It will be noted that throughout the appended drawings, like
features are identified by like reference numerals.
DETAILED DESCRIPTION OF THE PREFERRED EMBODIMENT
The invention provides a method and apparatus for permitting the
setting of a backpressure plug below a tubing hanger within reach
of a backpressure plug tool. The apparatus is preferably embodied
in a backpressure adapter pin, which may be a tubing collar, for
example. The apparatus may alternatively be otherwise integrated
with the tubing string below the tubing hanger, so that the tubing
hanger may be removed or landed without setting or retrieving a
wireline plug. Methods are provided for setting the backpressure
plug, and removing a tubing hanger without the use of a wireline
tool.
As illustrated in FIGS. 1a-e, the backpressure adapter pin 10 is a
tubing joint having substantially cylindrical inner 12 and outer 14
walls, a top end 16 and a bottom end 18. The top end 16 is adapted
to be connected to a tubing hanger, or to a pup joint connected to
the tubing hanger. The bottom end 18 is adapted to be connected to
a tubing string. As illustrated in FIG. 1a the top end 16 and
bottom end 18 are external upset end (EuE) threaded so that the
adapter pin 10 can threadably connect to standard tubing hangers
and standard tubing strings collars. The inner wall 12 of the
adapter pin 10 has backpressure threads 20 commonly used in tubing
hangers for receiving and retaining a backpressure plug (not
illustrated) in a fluid-tight seal.
The adapter pin 10 illustrated in FIG. 1a is pin threaded EuE on
both the top end 16 and bottom end 18, so that, for example, the
adapter pin 10 (of FIG. 1a) can connect to a tubing hanger at the
top end 16, and to a tubing collar at the bottom end 18.

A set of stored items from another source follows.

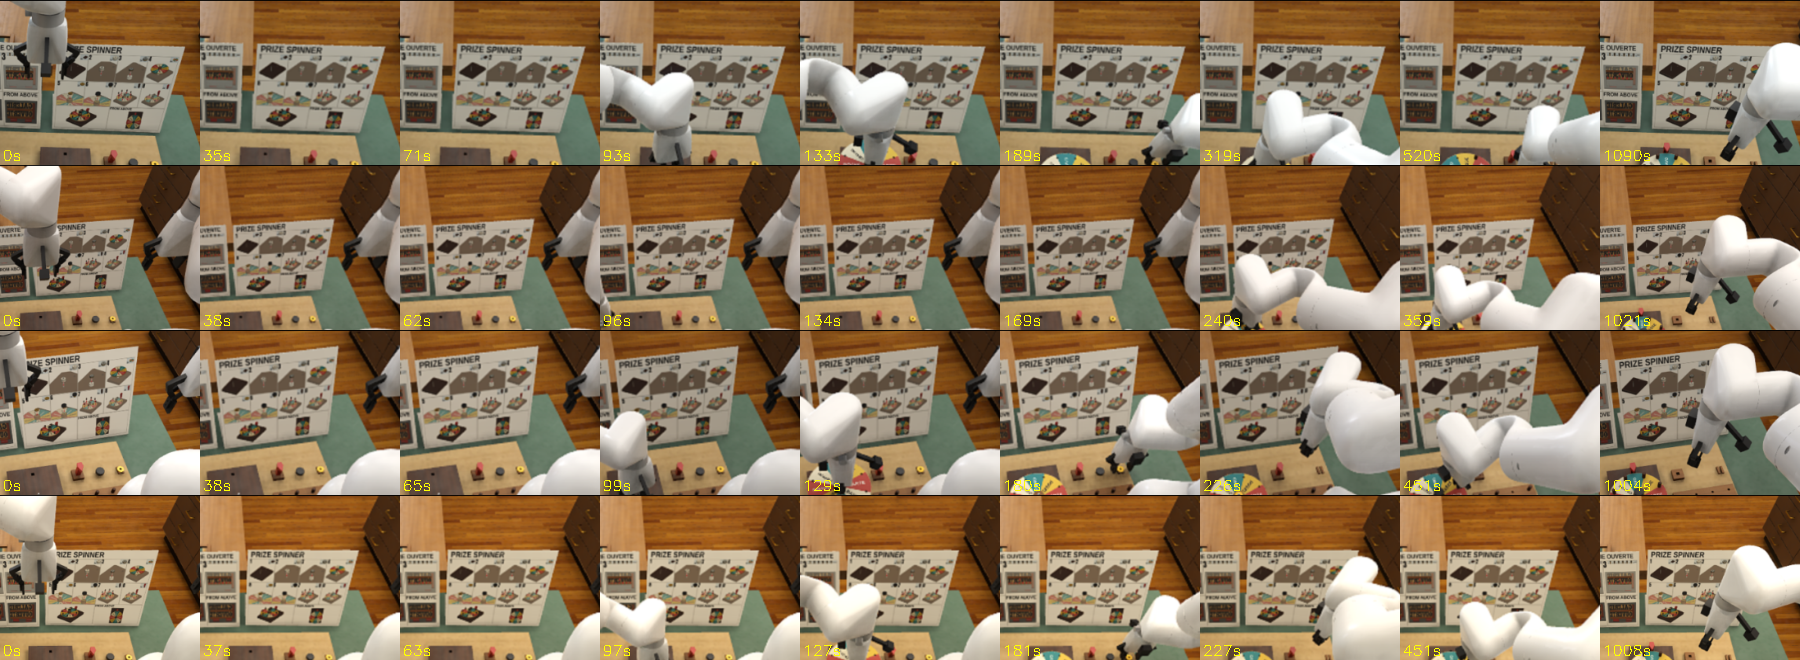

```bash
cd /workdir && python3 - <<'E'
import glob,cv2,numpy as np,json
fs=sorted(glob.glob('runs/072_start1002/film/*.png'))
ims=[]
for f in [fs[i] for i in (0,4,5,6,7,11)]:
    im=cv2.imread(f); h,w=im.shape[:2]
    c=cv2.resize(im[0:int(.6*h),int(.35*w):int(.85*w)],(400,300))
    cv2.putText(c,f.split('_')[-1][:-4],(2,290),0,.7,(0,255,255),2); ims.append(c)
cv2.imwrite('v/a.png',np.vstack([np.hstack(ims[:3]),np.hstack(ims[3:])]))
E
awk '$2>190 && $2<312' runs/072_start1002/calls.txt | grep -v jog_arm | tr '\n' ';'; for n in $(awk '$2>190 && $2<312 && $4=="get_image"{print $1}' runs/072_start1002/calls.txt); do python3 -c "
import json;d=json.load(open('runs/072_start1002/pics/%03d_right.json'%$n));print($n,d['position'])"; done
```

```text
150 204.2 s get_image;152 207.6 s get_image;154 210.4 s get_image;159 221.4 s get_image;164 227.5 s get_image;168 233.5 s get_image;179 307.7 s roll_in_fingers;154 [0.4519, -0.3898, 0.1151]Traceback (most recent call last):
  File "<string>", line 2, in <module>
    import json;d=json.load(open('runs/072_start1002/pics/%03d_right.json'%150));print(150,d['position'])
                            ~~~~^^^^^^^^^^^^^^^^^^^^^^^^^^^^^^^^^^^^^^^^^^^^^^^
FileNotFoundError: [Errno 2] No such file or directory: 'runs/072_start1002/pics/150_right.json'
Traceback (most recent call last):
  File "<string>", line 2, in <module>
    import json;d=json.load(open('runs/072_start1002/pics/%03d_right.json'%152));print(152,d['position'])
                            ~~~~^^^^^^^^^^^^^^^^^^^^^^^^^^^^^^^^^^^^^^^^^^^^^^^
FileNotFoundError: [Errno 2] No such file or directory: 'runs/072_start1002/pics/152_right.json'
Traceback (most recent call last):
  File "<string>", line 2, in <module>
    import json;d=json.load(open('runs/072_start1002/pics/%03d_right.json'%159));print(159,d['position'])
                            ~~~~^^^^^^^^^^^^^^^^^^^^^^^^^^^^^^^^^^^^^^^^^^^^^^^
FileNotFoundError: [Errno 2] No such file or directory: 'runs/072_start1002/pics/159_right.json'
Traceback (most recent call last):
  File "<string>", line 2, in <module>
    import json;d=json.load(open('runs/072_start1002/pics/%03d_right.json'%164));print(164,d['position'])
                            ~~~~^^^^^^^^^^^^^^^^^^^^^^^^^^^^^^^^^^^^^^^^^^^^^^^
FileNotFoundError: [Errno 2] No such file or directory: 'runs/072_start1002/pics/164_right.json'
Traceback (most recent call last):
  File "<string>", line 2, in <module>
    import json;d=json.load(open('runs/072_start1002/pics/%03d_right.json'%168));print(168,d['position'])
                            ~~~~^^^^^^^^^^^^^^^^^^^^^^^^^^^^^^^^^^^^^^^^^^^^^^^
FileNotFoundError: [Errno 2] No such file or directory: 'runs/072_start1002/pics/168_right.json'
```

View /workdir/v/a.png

The adapter pin 10 illustrated in FIG. 1b is box threaded EuE on
both the top end 16 and bottom end 18, so that, for example, the
adapter pin 10 (of FIG. 1b) can be connected to a pin threaded EuE
pup joint at the top end 16 and to a joint of a tubing string at
the bottom end 18. The adapter pin 10 shown in FIG. 1 can therefore
be used as a tubing collar, the use and function of which are well
known in the art.
The adapter pin 10 shown in FIG. 1c is pin threaded EuE on the top
end 16, for coupling with a tubing hanger, for example, and box
threaded EuE on the bottom end 18, for connection to a joint of a
tubing string. The outer wall 14 of the adapter pin 10 illustrated
in FIG. 1c includes two weight bearing circumferential shoulders. A
shoulder 19a is adapted to mate with a slip block, and a shoulder
19b is adapted to mate with a snubbing block. The shoulder 19a is
contoured to mate with the slip block of a slip spool, described in
applicant's U.S. Pat. No. 6,695,064 which issued Feb. 24, 2004,
entitled SLIP SPOOL AND METHOD OF USING SAME, the specification of
which is incorporated herein by reference.
The adapter pin 10 illustrated in FIG. 1d has box threaded EuE top
end 16, and pin threaded EuE bottom end 18, permitting connection
of a tubing collar to the bottom end 18, and a pup joint to the top
end 16. The adapter pin 10 shown in FIG. 1d has a circumferential
shoulder 19a which may be used to support a tubing string to which
it is connected. The shoulder 19a shown in FIG. 1d is designed to
be supported by substantially any slip block.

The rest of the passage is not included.